At least 50 University of Chicago student organizers and other community members rallied in front of the university president’s house Saturday afternoon before marching on the South Side as part of ongoing efforts to persuade university leaders to defund, and eventually abolish, the school’s private police force.

Standing along East 59th Street at South University Avenue about 3:30 p.m., Madeline Wright, a student organizer, told members of the crowd to look at fellow students to their left and right.

“Those are who keeps you safe,” Wright said through a megaphone. “We keep us safe. We’re going to fight to abolish this (expletive) system, not reform it, because it’s doing exactly what it’s intended to do. And we’re also going to focus on transforming our communities to serve people, to serve us.”

Those rallying demanded school leaders disclose the university’s police budget — and then cut it in half. The student group additionally wants the university to disband its police force by 2022 and redistribute the remaining funding to support students of color and ethnic studies.

When asked for comment, a university spokesman referred to an Aug. 12 message from President Robert Zimmer and Provost Ka Yee Lee, who said they believe it’s necessary to examine public safety and how policing can be improved.

The message also said, “The University of Chicago Police Department (UCPD) provides a vital service in helping to keep safe and support our campus and surrounding communities – a mission that the University has undertaken with the encouragement of community leaders and in accordance with Chicago City Ordinance. That role will continue.”

Members of student groups UChicago United and Care Not Cops as well as the activist organizations Black Lives Matter Chicago and Good Kids Mad City were at the protest.

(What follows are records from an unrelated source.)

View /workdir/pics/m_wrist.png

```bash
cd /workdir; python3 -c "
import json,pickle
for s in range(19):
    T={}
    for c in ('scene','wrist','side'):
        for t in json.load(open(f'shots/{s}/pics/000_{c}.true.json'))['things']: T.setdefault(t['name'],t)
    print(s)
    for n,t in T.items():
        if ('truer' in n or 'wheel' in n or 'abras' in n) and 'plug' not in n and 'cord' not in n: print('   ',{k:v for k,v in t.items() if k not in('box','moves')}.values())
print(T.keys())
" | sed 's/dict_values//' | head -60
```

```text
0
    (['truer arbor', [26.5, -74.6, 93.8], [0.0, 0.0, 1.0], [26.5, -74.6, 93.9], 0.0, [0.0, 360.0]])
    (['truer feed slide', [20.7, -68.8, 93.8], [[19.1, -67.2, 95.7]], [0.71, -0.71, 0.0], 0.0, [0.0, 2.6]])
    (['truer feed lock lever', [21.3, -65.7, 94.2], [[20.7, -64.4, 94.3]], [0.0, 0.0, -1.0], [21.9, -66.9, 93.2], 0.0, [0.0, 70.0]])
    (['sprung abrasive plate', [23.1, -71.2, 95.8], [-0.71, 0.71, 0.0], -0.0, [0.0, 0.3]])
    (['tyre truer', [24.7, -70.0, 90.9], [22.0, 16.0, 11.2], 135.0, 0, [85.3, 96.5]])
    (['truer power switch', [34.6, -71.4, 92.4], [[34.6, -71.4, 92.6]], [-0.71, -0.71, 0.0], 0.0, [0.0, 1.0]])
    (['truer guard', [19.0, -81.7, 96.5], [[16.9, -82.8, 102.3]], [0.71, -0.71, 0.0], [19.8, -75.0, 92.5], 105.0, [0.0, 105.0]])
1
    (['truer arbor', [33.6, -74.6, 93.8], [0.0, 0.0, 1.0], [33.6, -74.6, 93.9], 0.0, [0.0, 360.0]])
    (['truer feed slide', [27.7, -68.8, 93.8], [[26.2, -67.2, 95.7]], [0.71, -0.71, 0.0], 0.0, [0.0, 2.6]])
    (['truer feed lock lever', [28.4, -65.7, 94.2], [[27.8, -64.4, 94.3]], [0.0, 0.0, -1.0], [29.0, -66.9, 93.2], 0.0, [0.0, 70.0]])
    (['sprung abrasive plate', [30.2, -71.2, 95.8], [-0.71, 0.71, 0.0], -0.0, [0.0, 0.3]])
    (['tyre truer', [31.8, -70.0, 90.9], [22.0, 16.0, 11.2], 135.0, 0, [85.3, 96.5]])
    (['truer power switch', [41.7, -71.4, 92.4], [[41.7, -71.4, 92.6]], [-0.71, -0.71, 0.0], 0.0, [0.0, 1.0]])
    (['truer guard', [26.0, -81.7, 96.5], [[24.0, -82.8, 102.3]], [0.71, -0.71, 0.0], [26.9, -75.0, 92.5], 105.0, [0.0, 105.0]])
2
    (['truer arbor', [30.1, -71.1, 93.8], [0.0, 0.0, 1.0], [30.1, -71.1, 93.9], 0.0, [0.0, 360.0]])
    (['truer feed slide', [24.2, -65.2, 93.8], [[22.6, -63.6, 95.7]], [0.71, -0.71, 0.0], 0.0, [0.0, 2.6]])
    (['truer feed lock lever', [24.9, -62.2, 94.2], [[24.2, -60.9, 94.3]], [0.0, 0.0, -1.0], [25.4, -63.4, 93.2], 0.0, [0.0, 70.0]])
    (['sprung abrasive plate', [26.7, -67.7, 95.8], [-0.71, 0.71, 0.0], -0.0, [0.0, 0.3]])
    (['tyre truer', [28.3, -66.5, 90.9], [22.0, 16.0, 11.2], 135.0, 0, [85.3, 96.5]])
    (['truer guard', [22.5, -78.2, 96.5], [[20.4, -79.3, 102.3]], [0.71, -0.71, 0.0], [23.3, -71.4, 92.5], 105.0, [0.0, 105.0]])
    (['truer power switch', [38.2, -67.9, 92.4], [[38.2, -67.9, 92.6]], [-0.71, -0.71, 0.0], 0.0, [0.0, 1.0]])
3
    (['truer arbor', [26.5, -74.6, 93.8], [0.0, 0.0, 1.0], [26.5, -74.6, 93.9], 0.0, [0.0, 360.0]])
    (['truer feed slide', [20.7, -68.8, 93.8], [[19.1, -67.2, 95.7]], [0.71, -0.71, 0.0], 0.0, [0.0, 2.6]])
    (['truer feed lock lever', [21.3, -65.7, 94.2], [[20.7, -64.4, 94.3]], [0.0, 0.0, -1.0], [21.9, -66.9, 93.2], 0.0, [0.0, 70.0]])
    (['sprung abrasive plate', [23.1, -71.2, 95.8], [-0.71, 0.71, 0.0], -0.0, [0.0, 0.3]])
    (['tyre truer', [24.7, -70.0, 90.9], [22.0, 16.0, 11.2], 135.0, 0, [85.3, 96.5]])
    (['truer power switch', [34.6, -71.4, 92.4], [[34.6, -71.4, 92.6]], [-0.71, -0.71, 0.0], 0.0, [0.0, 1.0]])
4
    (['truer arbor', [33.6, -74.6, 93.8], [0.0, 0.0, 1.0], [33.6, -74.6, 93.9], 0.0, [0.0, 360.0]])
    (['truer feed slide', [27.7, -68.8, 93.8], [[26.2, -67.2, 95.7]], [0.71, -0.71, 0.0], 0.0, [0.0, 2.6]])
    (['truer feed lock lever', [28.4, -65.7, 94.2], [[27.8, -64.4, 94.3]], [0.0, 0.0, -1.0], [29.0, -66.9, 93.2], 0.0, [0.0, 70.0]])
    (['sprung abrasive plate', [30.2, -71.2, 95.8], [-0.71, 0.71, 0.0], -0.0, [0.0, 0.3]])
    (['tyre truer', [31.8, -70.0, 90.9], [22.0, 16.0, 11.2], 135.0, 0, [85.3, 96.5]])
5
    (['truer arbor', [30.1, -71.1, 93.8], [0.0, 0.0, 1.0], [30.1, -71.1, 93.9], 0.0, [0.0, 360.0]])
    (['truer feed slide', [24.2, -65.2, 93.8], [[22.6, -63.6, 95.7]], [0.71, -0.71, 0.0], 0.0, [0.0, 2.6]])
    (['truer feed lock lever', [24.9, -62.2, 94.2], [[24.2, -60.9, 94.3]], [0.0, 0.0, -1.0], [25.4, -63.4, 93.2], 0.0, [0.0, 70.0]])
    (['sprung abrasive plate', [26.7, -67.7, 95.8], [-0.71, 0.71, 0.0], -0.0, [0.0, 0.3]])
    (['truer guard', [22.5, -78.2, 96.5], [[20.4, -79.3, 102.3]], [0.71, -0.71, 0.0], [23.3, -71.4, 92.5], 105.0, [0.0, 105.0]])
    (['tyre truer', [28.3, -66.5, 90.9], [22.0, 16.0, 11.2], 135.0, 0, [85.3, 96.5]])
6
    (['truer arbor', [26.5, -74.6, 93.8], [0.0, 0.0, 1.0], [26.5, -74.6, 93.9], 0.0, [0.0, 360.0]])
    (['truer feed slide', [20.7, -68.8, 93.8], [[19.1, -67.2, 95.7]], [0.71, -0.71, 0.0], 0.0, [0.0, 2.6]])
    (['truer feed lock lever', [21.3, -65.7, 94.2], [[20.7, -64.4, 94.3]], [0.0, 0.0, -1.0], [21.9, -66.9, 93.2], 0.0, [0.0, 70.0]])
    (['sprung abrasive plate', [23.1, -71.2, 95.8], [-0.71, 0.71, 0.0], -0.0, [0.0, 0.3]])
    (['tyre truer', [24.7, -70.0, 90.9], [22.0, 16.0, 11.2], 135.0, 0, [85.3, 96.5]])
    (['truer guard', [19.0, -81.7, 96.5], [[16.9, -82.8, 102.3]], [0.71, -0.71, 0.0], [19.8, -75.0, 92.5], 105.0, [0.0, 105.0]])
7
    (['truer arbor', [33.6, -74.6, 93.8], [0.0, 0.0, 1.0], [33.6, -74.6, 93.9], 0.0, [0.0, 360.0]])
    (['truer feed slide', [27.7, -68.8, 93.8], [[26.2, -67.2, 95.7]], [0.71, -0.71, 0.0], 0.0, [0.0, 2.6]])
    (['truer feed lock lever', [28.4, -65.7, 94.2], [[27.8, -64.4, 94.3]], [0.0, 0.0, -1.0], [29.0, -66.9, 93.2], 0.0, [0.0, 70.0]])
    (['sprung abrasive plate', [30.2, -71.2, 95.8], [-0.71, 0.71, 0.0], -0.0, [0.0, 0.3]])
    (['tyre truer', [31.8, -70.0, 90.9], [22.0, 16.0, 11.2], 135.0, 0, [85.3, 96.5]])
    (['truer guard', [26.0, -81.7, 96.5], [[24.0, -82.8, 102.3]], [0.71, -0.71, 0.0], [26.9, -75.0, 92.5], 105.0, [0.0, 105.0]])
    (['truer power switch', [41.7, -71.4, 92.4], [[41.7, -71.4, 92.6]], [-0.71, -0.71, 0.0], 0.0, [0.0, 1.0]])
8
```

“I’m angry because the University of Chicago, you know, the one that loves buzzwords like diversity and inclusion, that puts Black kids on their postcards, is the same university that owns and operates one of the largest private police forces in the country,” Wright said.

The crowd shouted back, “That ain’t right.”

Chioma Nwoye agreed that the university has not lived up to its promises to confront racism.

“As a Black student, I would say UCPD doesn’t make me feel safe at all,” Nwoye said. “What makes me feel safe is my sense of community that I’ve built here with other students of color, with other organizers.”

Speakers pointed to the 2018 shooting of fourth-year student Charles Thomas as an example of school police failing to protect the community. Thomas was in the midst of a mental health crisis in the 5300 block of South Kimbark Avenue when a university officer fired a shot and wounded his shoulder as he advanced with a stake in his hand, officials have said.

Alicia Hurtado, another student organizer, said university police also racially profiled Black students and neighbors and upheld what she said was the university’s history of gentrifying Hyde Park and surrounding neighborhoods.

“While some may say we need the University of Chicago Police Department to keep us safe … they’re not,” Hurtado said. “Safety shouldn’t come at the expense of another person and of another group. And we’re here as students to demand of our university to do the right thing.”